L’étude de la contrainte peut se révéler utile au renforcement de la qualification juridictionnelle attribuée au système mémorandaire, et c’est sous ce seul angle qu’elle a pu être présentement abordée. Néanmoins, cette contrainte ne constitue en aucun cas une condition nécessaire de cette qualification. Si son évocation reste pertinente, c’est du fait de l’interrogation majeure qu’elle suscite : l’instauration récente et novatrice d’une contrainte juridicisée et juridictionnalisée, tendant, qui plus est, vers le modèle de justice publique, est à ce point troublante qu’elle pose la question de l’apport du processus mémorandaire à l’évolution du droit international et de la société interétatique qu’il régule. Le phénomène de la contrainte mémorandaire n’est qu’une illustration de la pertinence de ce questionnement général. D’autres éléments notables pourraient être pris en compte, comme le mode pragmatique et implicite d’affirmation d’une juridiction internationale, la centralité des questions commerciales au sein des rapports interétatiques ou encore une certaine universalité de l’OMC. La question de cet apport se pose avec acuité et son traitement est d’un intérêt intellectuel manifeste.
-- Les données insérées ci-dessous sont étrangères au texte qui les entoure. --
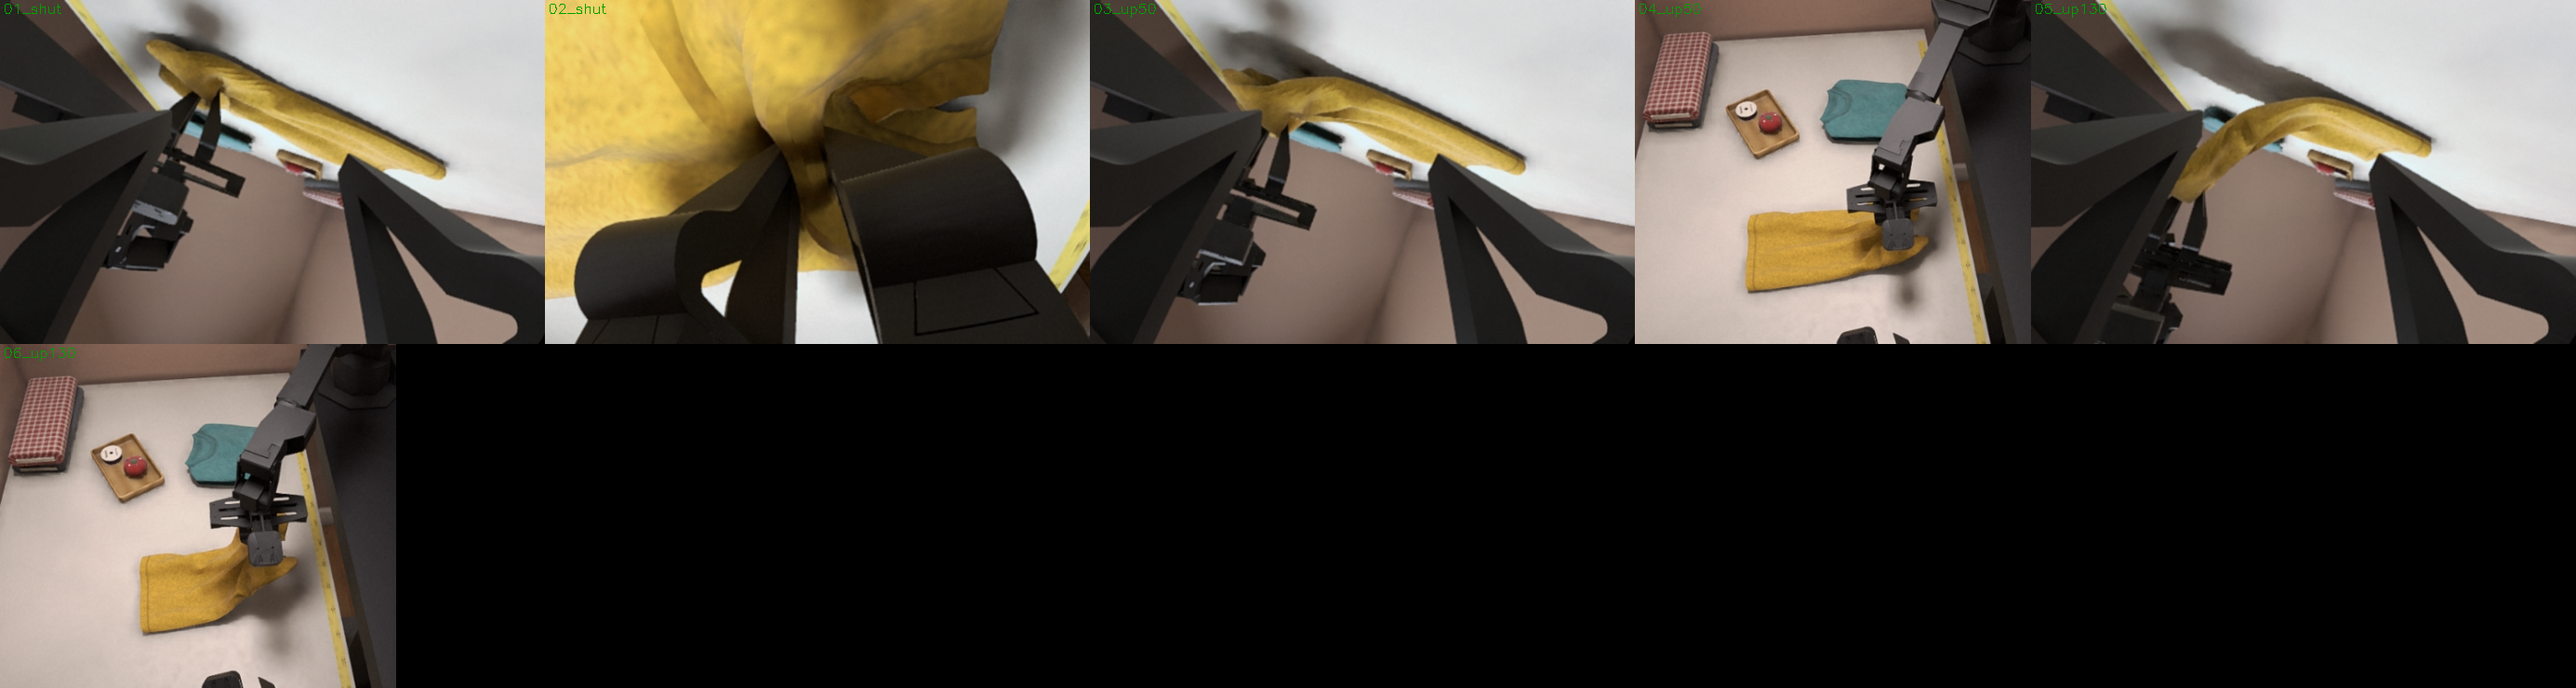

Elle est complexe et dense, et nul doute que la présente démonstration de la juridictionnalité du système mémorandaire pourrait contribuer de manière déterminante à y répondre.

Plus modestement, cette démonstration fournit une grille de lecture du système mémorandaire efficace et, surtout, utile non seulement à la compréhension de la complexité du texte et du pragmatisme de la pratique, mais également à toute réflexion sur l’avenir dudit système. Elle constate que ni le texte, ni les instances mémorandaires, ni les Etats Membres, n’avouent une juridictionnalité systémique qu’ils s’empressent pourtant d’établir et de renforcer et qu’ils considèrent tous comme telle. Sans doute de manière plus subliminale que dissimulée, une structure juridictionnelle s’est émancipée et une fonction juridictionnelle s’est désinhibée, de telle sorte que le système de règlement des différends interétatiques de l’OMC est une juridiction qui ne dit pas son nom.